The faster the COVID-19 viral test results were in, the faster their antibiotics were stopped. Half were stopped within a day of a positive coronavirus test. The turnaround time for such tests decreased over time, with 89% getting their results within a day in May compared with 54% in March.
Most of the patients tested for bacterial infections did not have the test that examines the respiratory tract. This may be because these tests require health care workers to interact with patients’ airways—which can generate aerosols and risk transmitting the coronavirus—or because they require a sample of sputum, which most of the patients didn’t have because of the dry cough that typifies COVID-19.

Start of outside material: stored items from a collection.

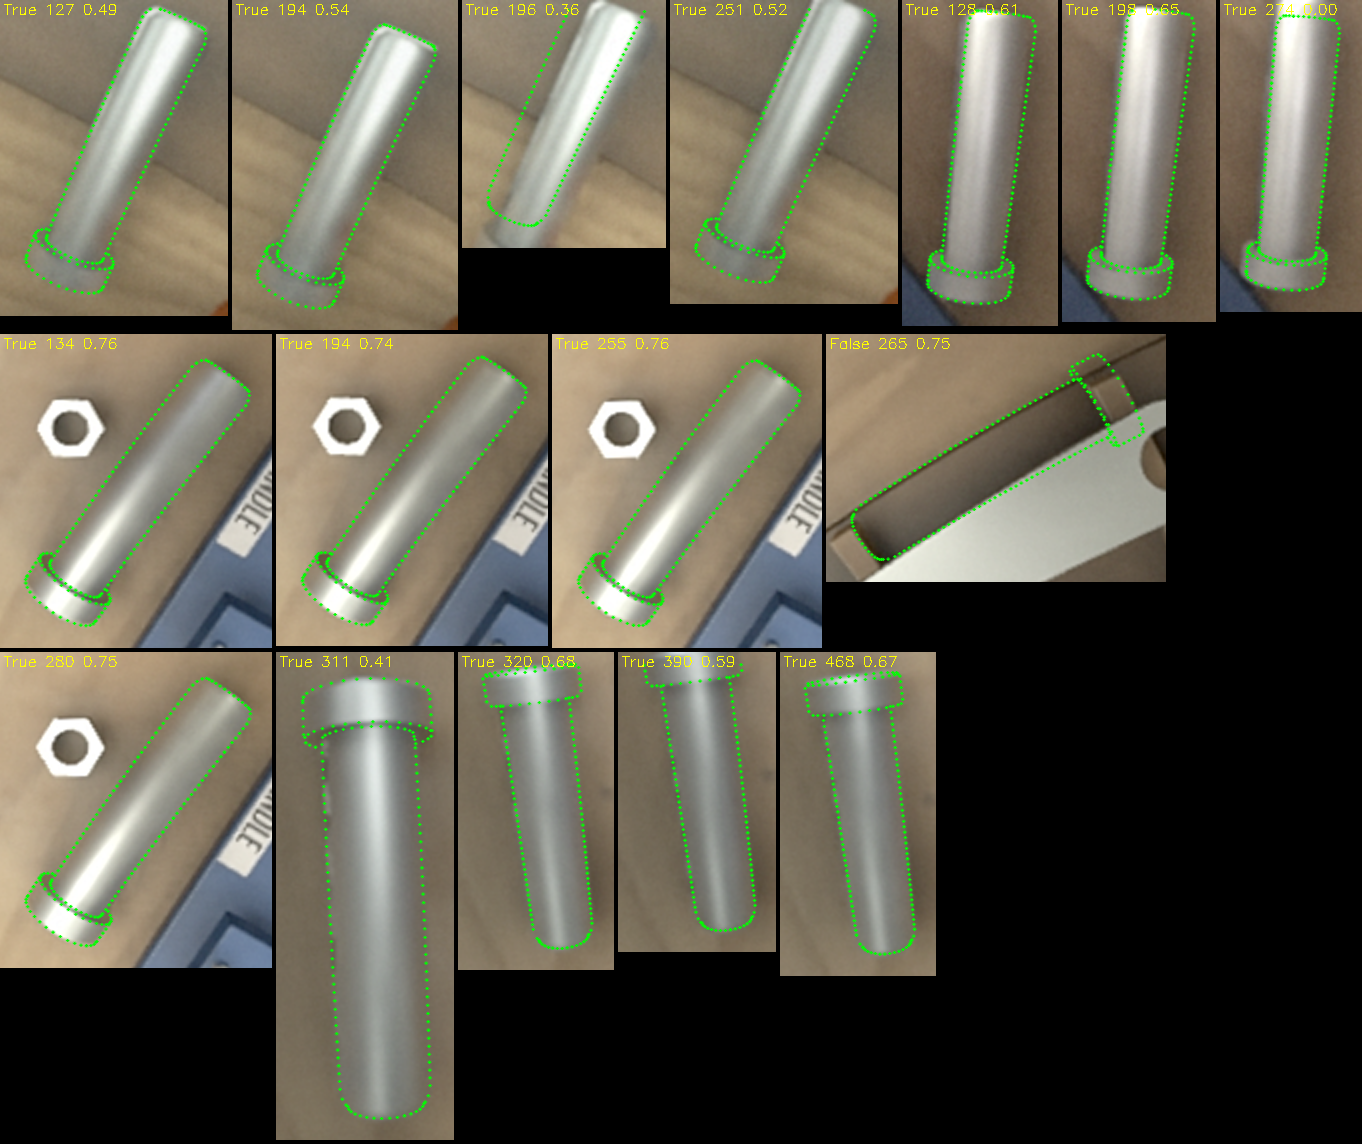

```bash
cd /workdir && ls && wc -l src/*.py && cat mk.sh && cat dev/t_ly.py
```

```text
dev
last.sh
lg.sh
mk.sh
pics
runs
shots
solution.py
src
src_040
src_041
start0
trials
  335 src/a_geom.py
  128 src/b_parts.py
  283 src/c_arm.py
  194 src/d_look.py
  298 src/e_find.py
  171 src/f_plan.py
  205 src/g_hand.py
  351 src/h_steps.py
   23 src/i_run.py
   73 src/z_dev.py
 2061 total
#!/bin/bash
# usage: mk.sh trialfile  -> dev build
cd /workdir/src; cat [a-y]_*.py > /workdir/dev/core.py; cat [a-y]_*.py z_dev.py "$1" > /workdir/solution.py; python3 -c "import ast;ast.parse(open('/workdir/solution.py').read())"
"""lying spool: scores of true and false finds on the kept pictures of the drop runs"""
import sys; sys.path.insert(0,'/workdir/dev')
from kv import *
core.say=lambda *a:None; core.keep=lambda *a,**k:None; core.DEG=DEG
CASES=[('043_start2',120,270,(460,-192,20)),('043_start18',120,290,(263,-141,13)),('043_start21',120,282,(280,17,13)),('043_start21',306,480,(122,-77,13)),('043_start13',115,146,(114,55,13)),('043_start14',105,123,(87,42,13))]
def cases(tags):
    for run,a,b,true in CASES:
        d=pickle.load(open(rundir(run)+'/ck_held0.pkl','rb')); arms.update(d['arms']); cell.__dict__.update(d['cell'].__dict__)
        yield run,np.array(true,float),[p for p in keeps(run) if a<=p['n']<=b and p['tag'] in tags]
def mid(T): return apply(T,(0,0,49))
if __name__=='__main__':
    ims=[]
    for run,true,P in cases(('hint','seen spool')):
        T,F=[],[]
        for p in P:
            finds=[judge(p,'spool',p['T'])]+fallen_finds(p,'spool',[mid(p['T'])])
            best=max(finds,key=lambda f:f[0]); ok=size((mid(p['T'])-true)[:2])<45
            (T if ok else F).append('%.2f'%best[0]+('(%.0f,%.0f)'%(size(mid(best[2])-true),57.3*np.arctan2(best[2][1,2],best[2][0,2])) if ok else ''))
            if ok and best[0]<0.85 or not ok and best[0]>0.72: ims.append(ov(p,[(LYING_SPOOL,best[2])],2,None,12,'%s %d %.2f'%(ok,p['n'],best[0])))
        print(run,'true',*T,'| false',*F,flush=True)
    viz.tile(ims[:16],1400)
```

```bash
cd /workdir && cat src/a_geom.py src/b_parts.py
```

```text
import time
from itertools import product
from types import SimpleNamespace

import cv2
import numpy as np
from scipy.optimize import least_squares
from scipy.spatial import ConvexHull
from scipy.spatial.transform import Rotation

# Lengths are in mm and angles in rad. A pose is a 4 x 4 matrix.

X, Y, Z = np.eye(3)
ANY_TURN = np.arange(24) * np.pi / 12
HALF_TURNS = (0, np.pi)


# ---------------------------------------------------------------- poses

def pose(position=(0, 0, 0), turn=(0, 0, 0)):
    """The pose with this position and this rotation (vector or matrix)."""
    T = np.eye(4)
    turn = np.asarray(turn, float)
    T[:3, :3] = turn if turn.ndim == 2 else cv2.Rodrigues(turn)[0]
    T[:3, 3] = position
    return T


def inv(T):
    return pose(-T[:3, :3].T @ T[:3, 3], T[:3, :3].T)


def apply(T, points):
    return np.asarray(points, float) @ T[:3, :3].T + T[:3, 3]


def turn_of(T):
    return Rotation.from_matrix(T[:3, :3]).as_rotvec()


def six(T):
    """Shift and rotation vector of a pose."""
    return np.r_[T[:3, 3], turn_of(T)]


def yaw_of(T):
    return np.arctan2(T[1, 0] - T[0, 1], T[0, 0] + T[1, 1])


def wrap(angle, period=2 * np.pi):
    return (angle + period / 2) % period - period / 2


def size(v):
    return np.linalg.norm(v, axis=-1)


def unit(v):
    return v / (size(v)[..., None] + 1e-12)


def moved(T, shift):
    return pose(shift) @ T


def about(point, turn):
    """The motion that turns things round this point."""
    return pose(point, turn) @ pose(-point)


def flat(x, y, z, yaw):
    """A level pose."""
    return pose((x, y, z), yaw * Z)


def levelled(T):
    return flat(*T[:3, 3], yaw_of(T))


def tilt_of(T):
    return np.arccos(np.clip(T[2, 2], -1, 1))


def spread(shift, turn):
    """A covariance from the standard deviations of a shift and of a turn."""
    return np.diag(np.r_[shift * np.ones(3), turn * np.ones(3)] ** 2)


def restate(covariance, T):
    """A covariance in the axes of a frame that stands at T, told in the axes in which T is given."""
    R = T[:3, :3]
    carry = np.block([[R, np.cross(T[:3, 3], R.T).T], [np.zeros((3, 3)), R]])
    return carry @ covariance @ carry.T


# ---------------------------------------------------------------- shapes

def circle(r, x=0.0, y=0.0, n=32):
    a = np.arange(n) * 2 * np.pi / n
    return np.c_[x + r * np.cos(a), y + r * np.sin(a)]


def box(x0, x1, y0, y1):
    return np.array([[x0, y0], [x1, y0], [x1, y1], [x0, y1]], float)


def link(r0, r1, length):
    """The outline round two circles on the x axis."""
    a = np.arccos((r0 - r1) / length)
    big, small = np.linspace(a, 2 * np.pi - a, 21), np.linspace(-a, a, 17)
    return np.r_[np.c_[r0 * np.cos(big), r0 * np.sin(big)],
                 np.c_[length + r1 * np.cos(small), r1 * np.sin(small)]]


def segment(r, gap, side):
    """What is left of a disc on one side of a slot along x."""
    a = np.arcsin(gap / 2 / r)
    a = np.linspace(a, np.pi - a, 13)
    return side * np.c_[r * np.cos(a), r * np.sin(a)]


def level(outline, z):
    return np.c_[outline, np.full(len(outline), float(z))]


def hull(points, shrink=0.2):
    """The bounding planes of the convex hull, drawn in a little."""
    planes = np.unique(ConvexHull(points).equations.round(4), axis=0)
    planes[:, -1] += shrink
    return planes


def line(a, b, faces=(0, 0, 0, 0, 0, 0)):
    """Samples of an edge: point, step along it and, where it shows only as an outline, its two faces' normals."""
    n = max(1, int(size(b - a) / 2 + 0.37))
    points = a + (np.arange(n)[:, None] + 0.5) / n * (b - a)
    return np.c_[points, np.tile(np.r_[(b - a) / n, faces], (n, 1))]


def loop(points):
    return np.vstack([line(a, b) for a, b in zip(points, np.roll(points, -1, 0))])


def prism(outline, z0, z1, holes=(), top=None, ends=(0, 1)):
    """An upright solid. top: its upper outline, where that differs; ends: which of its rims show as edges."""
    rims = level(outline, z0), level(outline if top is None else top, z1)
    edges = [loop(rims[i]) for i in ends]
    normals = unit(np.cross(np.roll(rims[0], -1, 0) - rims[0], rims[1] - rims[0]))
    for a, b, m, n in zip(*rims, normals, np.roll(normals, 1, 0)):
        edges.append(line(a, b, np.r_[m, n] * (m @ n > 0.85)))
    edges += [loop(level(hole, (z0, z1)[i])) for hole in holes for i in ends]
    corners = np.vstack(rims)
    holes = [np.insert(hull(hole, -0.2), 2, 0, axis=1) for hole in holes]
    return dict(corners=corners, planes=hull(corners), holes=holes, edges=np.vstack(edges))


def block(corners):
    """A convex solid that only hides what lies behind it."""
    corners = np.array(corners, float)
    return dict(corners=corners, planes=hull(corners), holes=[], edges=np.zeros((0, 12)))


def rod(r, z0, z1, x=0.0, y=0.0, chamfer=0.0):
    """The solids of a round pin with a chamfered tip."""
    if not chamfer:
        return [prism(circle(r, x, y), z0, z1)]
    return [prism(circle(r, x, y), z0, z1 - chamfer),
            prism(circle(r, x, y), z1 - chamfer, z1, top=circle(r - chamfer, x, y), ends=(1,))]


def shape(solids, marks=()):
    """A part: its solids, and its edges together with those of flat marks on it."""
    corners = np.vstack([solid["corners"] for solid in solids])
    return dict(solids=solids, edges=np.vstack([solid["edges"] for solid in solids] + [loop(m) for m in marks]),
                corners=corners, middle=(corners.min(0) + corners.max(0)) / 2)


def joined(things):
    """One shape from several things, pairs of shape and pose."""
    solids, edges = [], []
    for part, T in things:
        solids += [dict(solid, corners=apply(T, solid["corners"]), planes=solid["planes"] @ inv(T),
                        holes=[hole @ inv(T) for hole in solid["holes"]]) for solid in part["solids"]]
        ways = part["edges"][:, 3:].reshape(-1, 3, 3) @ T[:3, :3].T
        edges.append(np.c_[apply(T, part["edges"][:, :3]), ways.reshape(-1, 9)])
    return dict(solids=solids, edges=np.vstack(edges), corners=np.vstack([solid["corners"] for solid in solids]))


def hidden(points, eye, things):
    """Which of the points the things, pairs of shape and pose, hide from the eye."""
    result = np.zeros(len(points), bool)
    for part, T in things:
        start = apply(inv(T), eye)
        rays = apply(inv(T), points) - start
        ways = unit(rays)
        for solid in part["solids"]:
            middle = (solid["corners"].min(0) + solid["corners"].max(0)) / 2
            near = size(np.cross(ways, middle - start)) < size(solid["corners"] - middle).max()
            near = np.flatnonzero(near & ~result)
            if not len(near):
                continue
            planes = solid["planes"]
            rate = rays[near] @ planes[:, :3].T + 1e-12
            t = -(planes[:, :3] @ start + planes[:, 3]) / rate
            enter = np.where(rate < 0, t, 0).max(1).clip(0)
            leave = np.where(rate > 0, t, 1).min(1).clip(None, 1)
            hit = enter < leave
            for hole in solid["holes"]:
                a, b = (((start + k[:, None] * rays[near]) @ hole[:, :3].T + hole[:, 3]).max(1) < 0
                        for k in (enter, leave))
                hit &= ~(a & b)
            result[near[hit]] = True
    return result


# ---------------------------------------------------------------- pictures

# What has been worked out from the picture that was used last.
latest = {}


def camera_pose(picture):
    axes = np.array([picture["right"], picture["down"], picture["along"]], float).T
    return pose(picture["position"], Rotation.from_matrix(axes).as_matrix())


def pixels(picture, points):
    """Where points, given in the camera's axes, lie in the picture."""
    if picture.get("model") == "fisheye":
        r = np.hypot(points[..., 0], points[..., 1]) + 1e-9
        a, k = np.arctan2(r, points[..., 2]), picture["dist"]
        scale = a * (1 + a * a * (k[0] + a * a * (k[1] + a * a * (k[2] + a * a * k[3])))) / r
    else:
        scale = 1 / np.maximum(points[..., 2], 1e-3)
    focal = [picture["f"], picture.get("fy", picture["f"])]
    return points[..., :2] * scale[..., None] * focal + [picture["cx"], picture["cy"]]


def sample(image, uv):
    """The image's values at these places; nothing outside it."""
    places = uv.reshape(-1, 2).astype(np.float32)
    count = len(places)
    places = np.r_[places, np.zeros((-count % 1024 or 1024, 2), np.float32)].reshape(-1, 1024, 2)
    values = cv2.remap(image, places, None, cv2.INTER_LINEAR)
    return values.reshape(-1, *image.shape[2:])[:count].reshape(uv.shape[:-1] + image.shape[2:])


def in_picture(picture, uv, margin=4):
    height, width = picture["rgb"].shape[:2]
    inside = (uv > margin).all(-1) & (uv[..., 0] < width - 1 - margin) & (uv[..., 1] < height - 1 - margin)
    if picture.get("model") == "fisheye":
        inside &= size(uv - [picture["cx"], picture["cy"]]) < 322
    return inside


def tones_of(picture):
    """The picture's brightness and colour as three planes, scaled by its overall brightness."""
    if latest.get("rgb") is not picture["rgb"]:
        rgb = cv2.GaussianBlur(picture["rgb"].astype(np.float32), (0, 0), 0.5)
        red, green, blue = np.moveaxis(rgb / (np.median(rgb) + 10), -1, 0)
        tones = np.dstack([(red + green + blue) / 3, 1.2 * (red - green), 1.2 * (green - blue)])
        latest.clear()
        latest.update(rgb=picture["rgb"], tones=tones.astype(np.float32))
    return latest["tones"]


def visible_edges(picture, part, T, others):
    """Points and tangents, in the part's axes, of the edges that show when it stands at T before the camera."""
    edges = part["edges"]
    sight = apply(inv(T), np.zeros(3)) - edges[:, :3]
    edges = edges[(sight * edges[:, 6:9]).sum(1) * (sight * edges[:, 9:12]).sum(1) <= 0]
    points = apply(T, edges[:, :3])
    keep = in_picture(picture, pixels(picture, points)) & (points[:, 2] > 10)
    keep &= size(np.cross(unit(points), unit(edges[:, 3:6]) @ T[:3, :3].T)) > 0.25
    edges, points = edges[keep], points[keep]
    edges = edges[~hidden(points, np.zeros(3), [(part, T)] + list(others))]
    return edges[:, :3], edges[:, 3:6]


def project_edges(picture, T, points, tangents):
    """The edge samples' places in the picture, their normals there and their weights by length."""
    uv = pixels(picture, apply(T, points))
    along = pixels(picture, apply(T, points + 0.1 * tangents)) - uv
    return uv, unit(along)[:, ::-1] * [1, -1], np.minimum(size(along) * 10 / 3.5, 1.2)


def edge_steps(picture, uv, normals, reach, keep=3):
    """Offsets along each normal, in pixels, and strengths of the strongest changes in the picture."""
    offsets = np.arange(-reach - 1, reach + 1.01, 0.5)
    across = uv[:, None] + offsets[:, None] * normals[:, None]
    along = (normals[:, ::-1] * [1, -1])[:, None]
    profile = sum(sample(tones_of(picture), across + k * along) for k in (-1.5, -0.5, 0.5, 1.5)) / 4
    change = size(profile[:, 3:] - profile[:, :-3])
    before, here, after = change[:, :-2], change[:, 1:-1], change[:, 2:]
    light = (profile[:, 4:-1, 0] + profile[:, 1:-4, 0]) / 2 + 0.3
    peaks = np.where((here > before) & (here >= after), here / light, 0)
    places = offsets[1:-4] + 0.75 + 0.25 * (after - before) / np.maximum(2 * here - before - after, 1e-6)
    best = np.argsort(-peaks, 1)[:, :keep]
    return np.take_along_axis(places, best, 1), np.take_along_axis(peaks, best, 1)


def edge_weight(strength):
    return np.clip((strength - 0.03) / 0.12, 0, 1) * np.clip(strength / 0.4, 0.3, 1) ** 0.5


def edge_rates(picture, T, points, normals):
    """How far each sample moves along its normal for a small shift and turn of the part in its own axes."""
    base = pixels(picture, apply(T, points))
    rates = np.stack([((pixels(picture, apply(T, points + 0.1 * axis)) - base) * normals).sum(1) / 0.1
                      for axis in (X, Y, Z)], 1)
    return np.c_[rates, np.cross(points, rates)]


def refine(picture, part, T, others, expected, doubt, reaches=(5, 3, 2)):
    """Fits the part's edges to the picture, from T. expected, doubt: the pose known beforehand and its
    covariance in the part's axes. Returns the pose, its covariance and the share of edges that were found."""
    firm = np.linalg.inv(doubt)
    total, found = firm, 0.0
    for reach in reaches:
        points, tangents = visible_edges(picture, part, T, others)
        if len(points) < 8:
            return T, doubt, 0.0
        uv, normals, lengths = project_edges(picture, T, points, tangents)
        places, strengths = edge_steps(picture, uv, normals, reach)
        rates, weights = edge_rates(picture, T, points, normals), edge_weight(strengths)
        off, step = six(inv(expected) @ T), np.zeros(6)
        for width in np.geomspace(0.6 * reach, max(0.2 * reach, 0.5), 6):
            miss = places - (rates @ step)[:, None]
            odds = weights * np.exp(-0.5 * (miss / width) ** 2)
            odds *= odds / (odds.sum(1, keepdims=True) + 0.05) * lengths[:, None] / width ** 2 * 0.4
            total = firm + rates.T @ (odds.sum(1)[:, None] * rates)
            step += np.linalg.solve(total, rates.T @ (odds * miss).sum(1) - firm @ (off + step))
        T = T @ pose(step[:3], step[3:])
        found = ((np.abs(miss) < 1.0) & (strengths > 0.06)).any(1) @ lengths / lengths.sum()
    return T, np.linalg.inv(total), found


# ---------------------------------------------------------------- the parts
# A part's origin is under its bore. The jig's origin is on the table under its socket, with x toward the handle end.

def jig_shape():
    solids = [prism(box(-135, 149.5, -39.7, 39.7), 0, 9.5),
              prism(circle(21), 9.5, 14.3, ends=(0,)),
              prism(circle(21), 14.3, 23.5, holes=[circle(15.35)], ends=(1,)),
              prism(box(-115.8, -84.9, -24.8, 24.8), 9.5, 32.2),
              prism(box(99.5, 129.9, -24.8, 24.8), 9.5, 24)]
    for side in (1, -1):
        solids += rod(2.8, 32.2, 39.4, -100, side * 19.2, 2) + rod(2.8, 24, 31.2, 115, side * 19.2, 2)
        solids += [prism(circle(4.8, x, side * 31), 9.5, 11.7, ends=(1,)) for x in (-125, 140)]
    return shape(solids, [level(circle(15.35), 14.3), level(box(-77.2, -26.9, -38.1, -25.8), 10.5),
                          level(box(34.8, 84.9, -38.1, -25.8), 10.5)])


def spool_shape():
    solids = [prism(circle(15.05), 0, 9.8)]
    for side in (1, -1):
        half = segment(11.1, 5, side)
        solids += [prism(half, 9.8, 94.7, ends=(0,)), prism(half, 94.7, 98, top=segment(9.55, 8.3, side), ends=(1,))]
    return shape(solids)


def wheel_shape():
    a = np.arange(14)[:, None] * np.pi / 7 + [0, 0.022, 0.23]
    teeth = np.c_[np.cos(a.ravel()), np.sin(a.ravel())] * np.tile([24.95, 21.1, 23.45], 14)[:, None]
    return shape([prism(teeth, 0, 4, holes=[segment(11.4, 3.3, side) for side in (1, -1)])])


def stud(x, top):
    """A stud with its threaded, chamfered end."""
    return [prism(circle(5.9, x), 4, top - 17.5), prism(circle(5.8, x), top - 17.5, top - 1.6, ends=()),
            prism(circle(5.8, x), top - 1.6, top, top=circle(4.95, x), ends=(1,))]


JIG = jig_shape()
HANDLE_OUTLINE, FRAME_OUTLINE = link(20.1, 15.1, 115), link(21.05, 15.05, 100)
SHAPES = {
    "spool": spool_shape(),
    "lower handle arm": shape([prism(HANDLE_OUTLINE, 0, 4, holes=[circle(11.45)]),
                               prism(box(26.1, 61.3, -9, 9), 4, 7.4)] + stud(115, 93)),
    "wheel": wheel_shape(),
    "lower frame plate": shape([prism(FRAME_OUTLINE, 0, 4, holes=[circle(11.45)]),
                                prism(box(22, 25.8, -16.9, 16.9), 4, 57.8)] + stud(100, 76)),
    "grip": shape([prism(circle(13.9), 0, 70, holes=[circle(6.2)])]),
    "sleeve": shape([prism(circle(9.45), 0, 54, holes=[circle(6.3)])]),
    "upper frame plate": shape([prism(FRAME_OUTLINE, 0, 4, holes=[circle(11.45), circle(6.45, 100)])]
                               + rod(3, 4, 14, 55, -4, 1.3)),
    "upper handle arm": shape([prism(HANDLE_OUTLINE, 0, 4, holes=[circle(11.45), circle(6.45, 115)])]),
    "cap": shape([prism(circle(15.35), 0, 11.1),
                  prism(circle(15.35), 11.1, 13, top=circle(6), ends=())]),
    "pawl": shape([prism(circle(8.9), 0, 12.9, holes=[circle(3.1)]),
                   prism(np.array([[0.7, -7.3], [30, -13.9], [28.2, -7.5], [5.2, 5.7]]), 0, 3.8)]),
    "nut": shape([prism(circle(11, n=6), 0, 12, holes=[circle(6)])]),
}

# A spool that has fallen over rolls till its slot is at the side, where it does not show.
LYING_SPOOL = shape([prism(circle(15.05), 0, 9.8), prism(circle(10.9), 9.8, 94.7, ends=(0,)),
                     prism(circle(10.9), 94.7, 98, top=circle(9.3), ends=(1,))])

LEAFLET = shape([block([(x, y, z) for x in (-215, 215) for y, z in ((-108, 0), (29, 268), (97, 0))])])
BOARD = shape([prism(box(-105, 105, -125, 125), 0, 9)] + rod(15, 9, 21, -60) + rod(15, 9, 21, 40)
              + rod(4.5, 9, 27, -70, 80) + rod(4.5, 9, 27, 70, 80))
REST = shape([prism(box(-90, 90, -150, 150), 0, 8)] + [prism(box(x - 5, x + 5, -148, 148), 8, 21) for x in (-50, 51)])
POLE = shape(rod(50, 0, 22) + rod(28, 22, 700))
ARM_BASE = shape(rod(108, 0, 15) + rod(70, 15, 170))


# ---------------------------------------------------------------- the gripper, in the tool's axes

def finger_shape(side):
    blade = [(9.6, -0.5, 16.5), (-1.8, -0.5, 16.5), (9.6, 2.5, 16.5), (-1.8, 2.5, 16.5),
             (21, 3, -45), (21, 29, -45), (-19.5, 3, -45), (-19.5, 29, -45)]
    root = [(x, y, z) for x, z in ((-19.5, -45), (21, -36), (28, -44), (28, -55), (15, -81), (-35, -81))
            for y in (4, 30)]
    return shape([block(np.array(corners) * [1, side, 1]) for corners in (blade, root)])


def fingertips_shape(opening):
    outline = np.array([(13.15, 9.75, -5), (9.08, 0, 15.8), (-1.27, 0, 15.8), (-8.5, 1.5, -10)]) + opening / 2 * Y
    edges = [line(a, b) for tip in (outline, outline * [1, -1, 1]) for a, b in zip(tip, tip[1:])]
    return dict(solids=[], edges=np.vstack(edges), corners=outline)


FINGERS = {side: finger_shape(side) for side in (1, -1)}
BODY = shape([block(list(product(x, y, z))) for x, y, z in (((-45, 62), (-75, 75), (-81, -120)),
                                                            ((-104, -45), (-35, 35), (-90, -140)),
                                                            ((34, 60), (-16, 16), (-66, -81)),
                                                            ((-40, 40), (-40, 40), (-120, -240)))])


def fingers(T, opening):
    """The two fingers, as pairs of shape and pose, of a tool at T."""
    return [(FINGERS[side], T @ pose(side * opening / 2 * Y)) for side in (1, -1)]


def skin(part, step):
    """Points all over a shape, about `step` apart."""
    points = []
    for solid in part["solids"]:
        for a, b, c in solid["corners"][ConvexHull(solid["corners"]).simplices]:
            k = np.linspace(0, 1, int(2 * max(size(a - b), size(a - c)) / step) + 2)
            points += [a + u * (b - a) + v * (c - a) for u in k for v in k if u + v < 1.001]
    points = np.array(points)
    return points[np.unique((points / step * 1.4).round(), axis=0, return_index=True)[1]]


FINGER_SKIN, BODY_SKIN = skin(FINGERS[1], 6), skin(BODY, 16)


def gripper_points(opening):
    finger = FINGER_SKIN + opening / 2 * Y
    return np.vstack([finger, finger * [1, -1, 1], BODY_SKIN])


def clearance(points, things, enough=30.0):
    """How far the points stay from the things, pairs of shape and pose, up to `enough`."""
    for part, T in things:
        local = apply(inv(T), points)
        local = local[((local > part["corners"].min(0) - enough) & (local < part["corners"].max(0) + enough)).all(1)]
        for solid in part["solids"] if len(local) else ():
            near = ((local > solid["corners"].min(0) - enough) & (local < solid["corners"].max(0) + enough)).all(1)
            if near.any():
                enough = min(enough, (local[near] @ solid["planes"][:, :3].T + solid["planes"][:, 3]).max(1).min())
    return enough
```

“Since their SARS-CoV-2 infection explains their symptoms, we should all be more judicious with prescribing antibiotics unless we see signs of a bacterial infection,” Dr. Vaughn said. “We need better guidance to help clinicians figure out if the cause of a rapid decline in condition is due to cytokine storm or bacterial infection, and better antibiotic stewardship programs [ASPs] to support physicians in determining if they need to order antibiotics, and if so, for how long and with what tests for bacterial infection.”
Dr. Goff added: “I think antibiotic stewardship must work with ICU clinicians to make the decision to stop antibiotics by using all the tools in the toolbox, and that includes PCT, culture results, respiratory rapid diagnostic test results, and clinical signs and symptoms. It is important to remember every extra day of unnecessary antibiotics increases the risks of C. diff [Clostridioides difficile] and antibiotic resistance. The fundamentals of an ASP apply to every COVID-19 patient.”
The study undercounts the percentage of patients who received antibiotics, Dr. Vaughn noted, because it left out those who received azithromycin. Earlier in the pandemic, azithromycin combined with hydroxychloroquine was seen as promising for COVID-19 patients.
Patients who were transferred to another hospital as part of their initial COVID-19 stay were also omitted from the analysis.